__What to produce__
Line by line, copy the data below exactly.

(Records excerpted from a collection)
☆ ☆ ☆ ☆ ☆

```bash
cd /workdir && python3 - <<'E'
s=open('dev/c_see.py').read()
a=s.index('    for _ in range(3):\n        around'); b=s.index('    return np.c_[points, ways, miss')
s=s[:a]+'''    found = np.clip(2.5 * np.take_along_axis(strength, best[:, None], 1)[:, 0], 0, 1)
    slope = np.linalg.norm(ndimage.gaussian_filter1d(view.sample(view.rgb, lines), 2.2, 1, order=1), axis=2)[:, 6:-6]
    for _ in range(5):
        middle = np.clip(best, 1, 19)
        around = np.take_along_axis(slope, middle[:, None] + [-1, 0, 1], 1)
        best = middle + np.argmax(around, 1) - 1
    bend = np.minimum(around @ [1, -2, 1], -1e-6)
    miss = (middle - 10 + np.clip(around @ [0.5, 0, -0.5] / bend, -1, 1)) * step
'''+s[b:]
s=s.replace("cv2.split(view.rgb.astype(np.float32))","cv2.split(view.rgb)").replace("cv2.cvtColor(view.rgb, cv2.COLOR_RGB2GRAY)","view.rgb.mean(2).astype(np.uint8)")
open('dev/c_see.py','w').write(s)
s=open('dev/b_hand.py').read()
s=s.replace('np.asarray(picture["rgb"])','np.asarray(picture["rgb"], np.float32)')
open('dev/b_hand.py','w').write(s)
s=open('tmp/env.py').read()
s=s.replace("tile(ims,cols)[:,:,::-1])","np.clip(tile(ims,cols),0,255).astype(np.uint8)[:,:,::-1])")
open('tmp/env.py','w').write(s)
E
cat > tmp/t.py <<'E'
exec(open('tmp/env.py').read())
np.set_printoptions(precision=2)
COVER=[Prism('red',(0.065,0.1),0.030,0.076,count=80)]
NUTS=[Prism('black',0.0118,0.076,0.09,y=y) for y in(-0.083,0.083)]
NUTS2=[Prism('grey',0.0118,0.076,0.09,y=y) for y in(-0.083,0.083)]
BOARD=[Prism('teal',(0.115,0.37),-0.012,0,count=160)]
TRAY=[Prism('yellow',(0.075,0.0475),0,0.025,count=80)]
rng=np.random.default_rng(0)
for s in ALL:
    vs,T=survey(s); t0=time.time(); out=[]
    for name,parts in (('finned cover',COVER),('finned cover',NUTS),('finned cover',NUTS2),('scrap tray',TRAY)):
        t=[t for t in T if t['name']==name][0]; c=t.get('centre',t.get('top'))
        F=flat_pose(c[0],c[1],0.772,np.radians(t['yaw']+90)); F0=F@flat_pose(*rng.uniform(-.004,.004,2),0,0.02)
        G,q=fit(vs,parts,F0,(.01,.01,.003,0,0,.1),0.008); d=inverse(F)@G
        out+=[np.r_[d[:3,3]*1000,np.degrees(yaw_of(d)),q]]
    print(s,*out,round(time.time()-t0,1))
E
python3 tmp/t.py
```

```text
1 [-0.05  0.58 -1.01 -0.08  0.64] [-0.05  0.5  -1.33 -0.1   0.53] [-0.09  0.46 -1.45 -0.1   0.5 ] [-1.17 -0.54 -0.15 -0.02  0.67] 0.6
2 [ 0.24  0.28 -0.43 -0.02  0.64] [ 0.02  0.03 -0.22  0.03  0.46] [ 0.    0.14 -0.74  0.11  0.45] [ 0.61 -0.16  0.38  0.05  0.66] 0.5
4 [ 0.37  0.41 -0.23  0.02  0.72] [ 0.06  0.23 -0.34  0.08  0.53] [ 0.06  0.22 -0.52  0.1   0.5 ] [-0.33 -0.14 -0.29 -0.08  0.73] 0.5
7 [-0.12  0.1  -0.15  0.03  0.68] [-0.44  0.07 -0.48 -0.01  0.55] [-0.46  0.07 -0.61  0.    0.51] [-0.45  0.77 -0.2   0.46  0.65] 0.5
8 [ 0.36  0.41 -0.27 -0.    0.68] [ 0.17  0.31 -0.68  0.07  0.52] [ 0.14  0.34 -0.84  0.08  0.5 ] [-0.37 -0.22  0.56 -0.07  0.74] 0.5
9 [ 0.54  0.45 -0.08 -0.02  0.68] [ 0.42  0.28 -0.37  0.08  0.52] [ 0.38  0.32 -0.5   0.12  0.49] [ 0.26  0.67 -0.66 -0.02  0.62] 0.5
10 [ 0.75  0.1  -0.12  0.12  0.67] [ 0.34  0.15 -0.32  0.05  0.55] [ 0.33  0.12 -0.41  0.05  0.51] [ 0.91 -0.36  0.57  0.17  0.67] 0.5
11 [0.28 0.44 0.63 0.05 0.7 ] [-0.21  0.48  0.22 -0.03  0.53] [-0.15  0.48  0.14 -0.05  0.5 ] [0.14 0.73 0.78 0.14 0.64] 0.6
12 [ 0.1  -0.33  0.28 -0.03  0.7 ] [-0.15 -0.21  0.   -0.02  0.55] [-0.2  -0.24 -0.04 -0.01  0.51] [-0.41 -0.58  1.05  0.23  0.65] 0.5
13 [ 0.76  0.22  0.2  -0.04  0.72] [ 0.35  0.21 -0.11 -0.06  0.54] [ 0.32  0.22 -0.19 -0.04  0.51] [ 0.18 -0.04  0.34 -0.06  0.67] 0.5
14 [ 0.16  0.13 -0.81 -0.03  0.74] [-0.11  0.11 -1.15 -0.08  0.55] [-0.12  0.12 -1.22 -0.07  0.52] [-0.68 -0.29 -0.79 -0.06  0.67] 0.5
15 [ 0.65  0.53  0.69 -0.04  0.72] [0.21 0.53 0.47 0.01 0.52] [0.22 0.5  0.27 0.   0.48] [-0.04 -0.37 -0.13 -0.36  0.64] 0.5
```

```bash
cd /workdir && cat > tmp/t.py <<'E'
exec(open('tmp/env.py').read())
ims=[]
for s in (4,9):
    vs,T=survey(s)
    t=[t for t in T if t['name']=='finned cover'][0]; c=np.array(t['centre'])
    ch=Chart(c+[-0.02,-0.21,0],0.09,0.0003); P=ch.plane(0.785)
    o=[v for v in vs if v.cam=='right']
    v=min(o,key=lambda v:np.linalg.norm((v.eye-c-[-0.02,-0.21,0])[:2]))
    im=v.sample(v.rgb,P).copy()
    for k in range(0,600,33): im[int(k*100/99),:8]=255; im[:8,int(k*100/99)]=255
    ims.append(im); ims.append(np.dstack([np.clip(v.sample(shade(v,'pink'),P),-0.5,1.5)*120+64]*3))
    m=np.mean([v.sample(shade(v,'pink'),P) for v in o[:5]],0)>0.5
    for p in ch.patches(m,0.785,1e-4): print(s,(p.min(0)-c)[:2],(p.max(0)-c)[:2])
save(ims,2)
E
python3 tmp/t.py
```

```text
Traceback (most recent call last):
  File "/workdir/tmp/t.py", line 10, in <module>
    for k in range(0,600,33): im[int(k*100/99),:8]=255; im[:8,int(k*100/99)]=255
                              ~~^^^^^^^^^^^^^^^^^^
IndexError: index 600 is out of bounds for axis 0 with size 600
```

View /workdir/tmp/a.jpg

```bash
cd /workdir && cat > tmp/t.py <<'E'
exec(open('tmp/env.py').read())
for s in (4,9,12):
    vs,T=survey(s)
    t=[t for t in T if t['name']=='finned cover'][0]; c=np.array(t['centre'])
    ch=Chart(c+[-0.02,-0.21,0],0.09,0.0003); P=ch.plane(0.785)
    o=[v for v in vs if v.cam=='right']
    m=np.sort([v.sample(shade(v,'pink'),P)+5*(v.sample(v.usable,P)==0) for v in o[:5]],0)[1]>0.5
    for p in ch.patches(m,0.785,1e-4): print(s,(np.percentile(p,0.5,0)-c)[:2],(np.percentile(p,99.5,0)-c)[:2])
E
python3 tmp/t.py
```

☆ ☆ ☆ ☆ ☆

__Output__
```bash
cd /workdir && python3 - <<'E'
s=open('dev/c_see.py').read()
a=s.index('    for _ in range(3):\n        around'); b=s.index('    return np.c_[points, ways, miss')
s=s[:a]+'''    found = np.clip(2.5 * np.take_along_axis(strength, best[:, None], 1)[:, 0], 0, 1)
    slope = np.linalg.norm(ndimage.gaussian_filter1d(view.sample(view.rgb, lines), 2.2, 1, order=1), axis=2)[:, 6:-6]
    for _ in range(5):
        middle = np.clip(best, 1, 19)
        around = np.take_along_axis(slope, middle[:, None] + [-1, 0, 1], 1)
        best = middle + np.argmax(around, 1) - 1
    bend = np.minimum(around @ [1, -2, 1], -1e-6)
    miss = (middle - 10 + np.clip(around @ [0.5, 0, -0.5] / bend, -1, 1)) * step
'''+s[b:]
s=s.replace("cv2.split(view.rgb.astype(np.float32))","cv2.split(view.rgb)").replace("cv2.cvtColor(view.rgb, cv2.COLOR_RGB2GRAY)","view.rgb.mean(2).astype(np.uint8)")
open('dev/c_see.py','w').write(s)
s=open('dev/b_hand.py').read()
s=s.replace('np.asarray(picture["rgb"])','np.asarray(picture["rgb"], np.float32)')
open('dev/b_hand.py','w').write(s)
s=open('tmp/env.py').read()
s=s.replace("tile(ims,cols)[:,:,::-1])","np.clip(tile(ims,cols),0,255).astype(np.uint8)[:,:,::-1])")
open('tmp/env.py','w').write(s)
E
cat > tmp/t.py <<'E'
exec(open('tmp/env.py').read())
np.set_printoptions(precision=2)
COVER=[Prism('red',(0.065,0.1),0.030,0.076,count=80)]
NUTS=[Prism('black',0.0118,0.076,0.09,y=y) for y in(-0.083,0.083)]
NUTS2=[Prism('grey',0.0118,0.076,0.09,y=y) for y in(-0.083,0.083)]
BOARD=[Prism('teal',(0.115,0.37),-0.012,0,count=160)]
TRAY=[Prism('yellow',(0.075,0.0475),0,0.025,count=80)]
rng=np.random.default_rng(0)
for s in ALL:
    vs,T=survey(s); t0=time.time(); out=[]
    for name,parts in (('finned cover',COVER),('finned cover',NUTS),('finned cover',NUTS2),('scrap tray',TRAY)):
        t=[t for t in T if t['name']==name][0]; c=t.get('centre',t.get('top'))
        F=flat_pose(c[0],c[1],0.772,np.radians(t['yaw']+90)); F0=F@flat_pose(*rng.uniform(-.004,.004,2),0,0.02)
        G,q=fit(vs,parts,F0,(.01,.01,.003,0,0,.1),0.008); d=inverse(F)@G
        out+=[np.r_[d[:3,3]*1000,np.degrees(yaw_of(d)),q]]
    print(s,*out,round(time.time()-t0,1))
E
python3 tmp/t.py
```

```text
1 [-0.05  0.58 -1.01 -0.08  0.64] [-0.05  0.5  -1.33 -0.1   0.53] [-0.09  0.46 -1.45 -0.1   0.5 ] [-1.17 -0.54 -0.15 -0.02  0.67] 0.6
2 [ 0.24  0.28 -0.43 -0.02  0.64] [ 0.02  0.03 -0.22  0.03  0.46] [ 0.    0.14 -0.74  0.11  0.45] [ 0.61 -0.16  0.38  0.05  0.66] 0.5
4 [ 0.37  0.41 -0.23  0.02  0.72] [ 0.06  0.23 -0.34  0.08  0.53] [ 0.06  0.22 -0.52  0.1   0.5 ] [-0.33 -0.14 -0.29 -0.08  0.73] 0.5
7 [-0.12  0.1  -0.15  0.03  0.68] [-0.44  0.07 -0.48 -0.01  0.55] [-0.46  0.07 -0.61  0.    0.51] [-0.45  0.77 -0.2   0.46  0.65] 0.5
8 [ 0.36  0.41 -0.27 -0.    0.68] [ 0.17  0.31 -0.68  0.07  0.52] [ 0.14  0.34 -0.84  0.08  0.5 ] [-0.37 -0.22  0.56 -0.07  0.74] 0.5
9 [ 0.54  0.45 -0.08 -0.02  0.68] [ 0.42  0.28 -0.37  0.08  0.52] [ 0.38  0.32 -0.5   0.12  0.49] [ 0.26  0.67 -0.66 -0.02  0.62] 0.5
10 [ 0.75  0.1  -0.12  0.12  0.67] [ 0.34  0.15 -0.32  0.05  0.55] [ 0.33  0.12 -0.41  0.05  0.51] [ 0.91 -0.36  0.57  0.17  0.67] 0.5
11 [0.28 0.44 0.63 0.05 0.7 ] [-0.21  0.48  0.22 -0.03  0.53] [-0.15  0.48  0.14 -0.05  0.5 ] [0.14 0.73 0.78 0.14 0.64] 0.6
12 [ 0.1  -0.33  0.28 -0.03  0.7 ] [-0.15 -0.21  0.   -0.02  0.55] [-0.2  -0.24 -0.04 -0.01  0.51] [-0.41 -0.58  1.05  0.23  0.65] 0.5
13 [ 0.76  0.22  0.2  -0.04  0.72] [ 0.35  0.21 -0.11 -0.06  0.54] [ 0.32  0.22 -0.19 -0.04  0.51] [ 0.18 -0.04  0.34 -0.06  0.67] 0.5
14 [ 0.16  0.13 -0.81 -0.03  0.74] [-0.11  0.11 -1.15 -0.08  0.55] [-0.12  0.12 -1.22 -0.07  0.52] [-0.68 -0.29 -0.79 -0.06  0.67] 0.5
15 [ 0.65  0.53  0.69 -0.04  0.72] [0.21 0.53 0.47 0.01 0.52] [0.22 0.5  0.27 0.   0.48] [-0.04 -0.37 -0.13 -0.36  0.64] 0.5
```

```bash
cd /workdir && cat > tmp/t.py <<'E'
exec(open('tmp/env.py').read())
ims=[]
for s in (4,9):
    vs,T=survey(s)
    t=[t for t in T if t['name']=='finned cover'][0]; c=np.array(t['centre'])
    ch=Chart(c+[-0.02,-0.21,0],0.09,0.0003); P=ch.plane(0.785)
    o=[v for v in vs if v.cam=='right']
    v=min(o,key=lambda v:np.linalg.norm((v.eye-c-[-0.02,-0.21,0])[:2]))
    im=v.sample(v.rgb,P).copy()
    for k in range(0,600,33): im[int(k*100/99),:8]=255; im[:8,int(k*100/99)]=255
    ims.append(im); ims.append(np.dstack([np.clip(v.sample(shade(v,'pink'),P),-0.5,1.5)*120+64]*3))
    m=np.mean([v.sample(shade(v,'pink'),P) for v in o[:5]],0)>0.5
    for p in ch.patches(m,0.785,1e-4): print(s,(p.min(0)-c)[:2],(p.max(0)-c)[:2])
save(ims,2)
E
python3 tmp/t.py
```

```text
Traceback (most recent call last):
  File "/workdir/tmp/t.py", line 10, in <module>
    for k in range(0,600,33): im[int(k*100/99),:8]=255; im[:8,int(k*100/99)]=255
                              ~~^^^^^^^^^^^^^^^^^^
IndexError: index 600 is out of bounds for axis 0 with size 600
```

View /workdir/tmp/a.jpg

```bash
cd /workdir && cat > tmp/t.py <<'E'
exec(open('tmp/env.py').read())
for s in (4,9,12):
    vs,T=survey(s)
    t=[t for t in T if t['name']=='finned cover'][0]; c=np.array(t['centre'])
    ch=Chart(c+[-0.02,-0.21,0],0.09,0.0003); P=ch.plane(0.785)
    o=[v for v in vs if v.cam=='right']
    m=np.sort([v.sample(shade(v,'pink'),P)+5*(v.sample(v.usable,P)==0) for v in o[:5]],0)[1]>0.5
    for p in ch.patches(m,0.785,1e-4): print(s,(np.percentile(p,0.5,0)-c)[:2],(np.percentile(p,99.5,0)-c)[:2])
E
python3 tmp/t.py
```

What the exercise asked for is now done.